Twins and School

In many primary schools in the Netherlands twins are being placed in separate classrooms. Most schools have written or unwritten rules that mandate this because teachers think that this is in the best interest of the children. However, recent studies have shown that non-separated twins perform even better at school. Schools should have a more flexible attitude towards twins and discuss the school placement with the parents of the twins.

Max and Porter

Max and Porter


Results of twin studies

In recent years, several scientific studies have looked at the effect of separating twins at school on school performance and behavior (Van Leeuwen, 2005; Webbink, 2007; Polderman, 2010). The main conclusions of these studies were:

Entering primary school (age 5):

  • Separated twins generally show more internalizing problems (such as anxiety and feelings of insecurity) compared to non-separated twins.
  • The school performances of non-separated twins are generally higher than the school performances of separated twins.

By the end of primary school (age 12):

  • There are no differences in levels of behavioural problems (internalizing nor externalizing) between separated and non-separated twins.
  • There is no difference in school performance between separated and non-separated twins.

(for more detailed information on these studies, please have a look at


This means that, looking at the school performances and behavioural problems of twin children, it seems that keeping twins together when they enter primary school generally has at least a shorter term positive influence on the development of the children, both academically and emotionally.

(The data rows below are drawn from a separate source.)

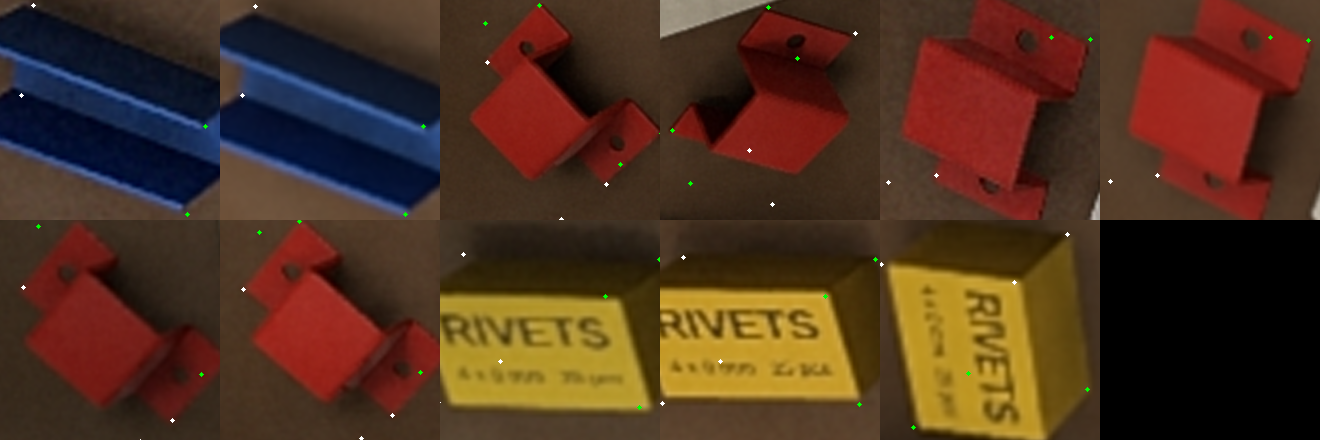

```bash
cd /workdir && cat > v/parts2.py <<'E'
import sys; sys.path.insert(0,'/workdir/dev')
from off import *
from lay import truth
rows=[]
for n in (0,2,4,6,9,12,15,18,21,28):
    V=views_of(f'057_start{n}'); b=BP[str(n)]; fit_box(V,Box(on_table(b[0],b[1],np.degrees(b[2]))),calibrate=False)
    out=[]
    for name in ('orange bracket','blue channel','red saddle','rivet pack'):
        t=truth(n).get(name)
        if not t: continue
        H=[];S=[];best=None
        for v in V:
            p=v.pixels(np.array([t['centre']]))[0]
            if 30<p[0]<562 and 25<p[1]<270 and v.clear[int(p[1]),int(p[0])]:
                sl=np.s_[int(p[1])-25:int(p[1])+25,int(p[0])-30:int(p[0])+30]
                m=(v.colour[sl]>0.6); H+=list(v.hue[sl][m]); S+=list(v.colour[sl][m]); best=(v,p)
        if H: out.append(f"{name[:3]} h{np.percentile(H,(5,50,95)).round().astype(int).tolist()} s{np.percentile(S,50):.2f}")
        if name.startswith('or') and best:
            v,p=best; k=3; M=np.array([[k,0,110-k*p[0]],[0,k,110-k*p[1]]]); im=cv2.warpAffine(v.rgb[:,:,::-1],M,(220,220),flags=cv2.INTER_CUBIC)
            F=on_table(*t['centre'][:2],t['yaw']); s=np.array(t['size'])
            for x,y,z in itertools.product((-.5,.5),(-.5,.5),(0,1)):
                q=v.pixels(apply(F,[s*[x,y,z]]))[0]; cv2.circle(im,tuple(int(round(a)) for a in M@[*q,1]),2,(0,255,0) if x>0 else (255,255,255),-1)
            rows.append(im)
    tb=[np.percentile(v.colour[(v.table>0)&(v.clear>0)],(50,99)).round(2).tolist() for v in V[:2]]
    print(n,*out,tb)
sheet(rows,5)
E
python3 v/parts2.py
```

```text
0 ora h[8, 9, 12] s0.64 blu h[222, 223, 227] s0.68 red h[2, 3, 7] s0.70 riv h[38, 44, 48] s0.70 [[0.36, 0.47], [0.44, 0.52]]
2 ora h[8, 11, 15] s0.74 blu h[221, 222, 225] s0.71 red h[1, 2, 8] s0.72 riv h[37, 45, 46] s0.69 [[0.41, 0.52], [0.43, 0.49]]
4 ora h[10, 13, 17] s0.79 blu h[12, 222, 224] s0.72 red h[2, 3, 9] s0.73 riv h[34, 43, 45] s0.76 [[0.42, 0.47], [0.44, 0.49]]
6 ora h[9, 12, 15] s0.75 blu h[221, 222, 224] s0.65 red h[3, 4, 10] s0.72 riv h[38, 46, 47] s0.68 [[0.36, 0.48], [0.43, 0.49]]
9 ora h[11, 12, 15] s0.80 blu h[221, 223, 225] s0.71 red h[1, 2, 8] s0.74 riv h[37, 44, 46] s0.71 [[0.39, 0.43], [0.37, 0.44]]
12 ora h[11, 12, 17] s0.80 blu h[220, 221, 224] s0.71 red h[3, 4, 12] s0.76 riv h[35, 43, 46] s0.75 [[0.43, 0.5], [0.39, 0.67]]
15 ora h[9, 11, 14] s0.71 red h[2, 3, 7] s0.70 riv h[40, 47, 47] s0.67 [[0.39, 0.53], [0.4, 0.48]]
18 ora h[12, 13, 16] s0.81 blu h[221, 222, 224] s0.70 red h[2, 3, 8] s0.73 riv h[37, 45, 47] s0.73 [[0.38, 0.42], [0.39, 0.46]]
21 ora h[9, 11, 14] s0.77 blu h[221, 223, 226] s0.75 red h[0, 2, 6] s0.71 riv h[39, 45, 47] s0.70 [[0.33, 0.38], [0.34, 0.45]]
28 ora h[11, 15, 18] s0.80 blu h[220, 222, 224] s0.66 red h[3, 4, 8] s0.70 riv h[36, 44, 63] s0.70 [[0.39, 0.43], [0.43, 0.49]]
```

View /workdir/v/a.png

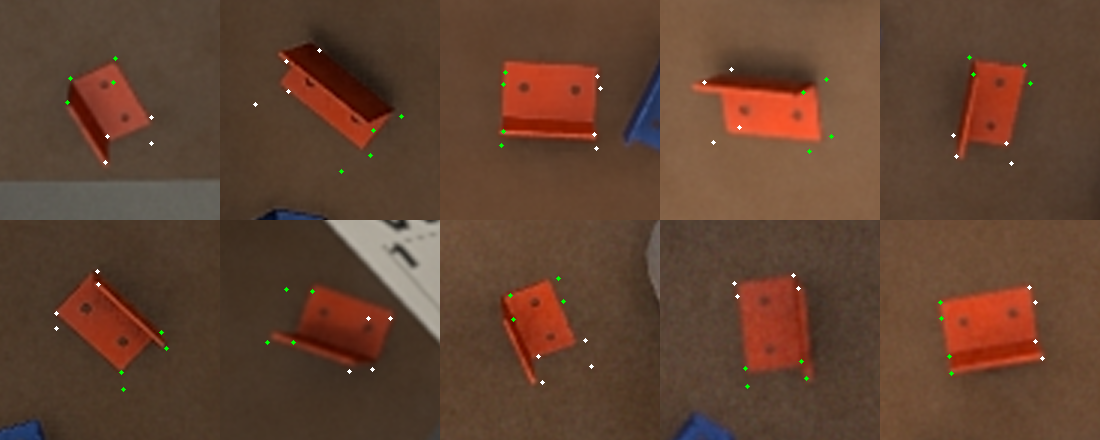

Jim and Sam made their start at primary school at the age of 4. The school wanted to place the boys in separate classrooms, but at the request of their parents they agreed to make an exception. The boys were allowed to start in the same classroom, so they could get used to school together. After the first bank holiday Jim and Sam are being separated. According to the teacher; “they really cling together, so it would be better if they are separated and learn to cope on their own. Just like singletons”. The parents don’t agree, but school goes ahead anyway. Because of their twin policy.

Sam does not seem to suffer much from the separation. He mingles easily with the children in his classroom and does well academically. This is in stark contrast with Jim, who exhibits fearful behavior: he does not seek contact with other children and has suffered from psychosomatic problems such as headaches, pain in his stomach and wetting his pants. Besides that, Jim also scored low on all tests measuring math and reading skills. The teacher advises the parents to see a psychologist because she thinks that Jim is autistic. After extensive research (psychological examination and the Wechsler IQ test for children) the psychologist concludes that Jim has an average level of intelligence. A developmental disorder such as autism is out of the question. According to the psychologist, the psychosocial problems of Jim are probably connected to the separation at school, since Jim only shows this behavior in the school situation. Based on interviews with Jim and Sam, their teachers and their parents the psychologist advises the school to place Jim and Sam back together again.


How twins develop

Most teachers have little knowledge about the development of twins. The special relationship between twin children is rarely acknowledged. Problems related to the separation of twin children at school are often being associated with autism. Parents of twins complain that their opinion about what is in the best interest of their children isn’t taken into account. Teachers tend to think that they have all the expertise at school. Parents need to step back, although they feel the need to have a say in what’s good for their children.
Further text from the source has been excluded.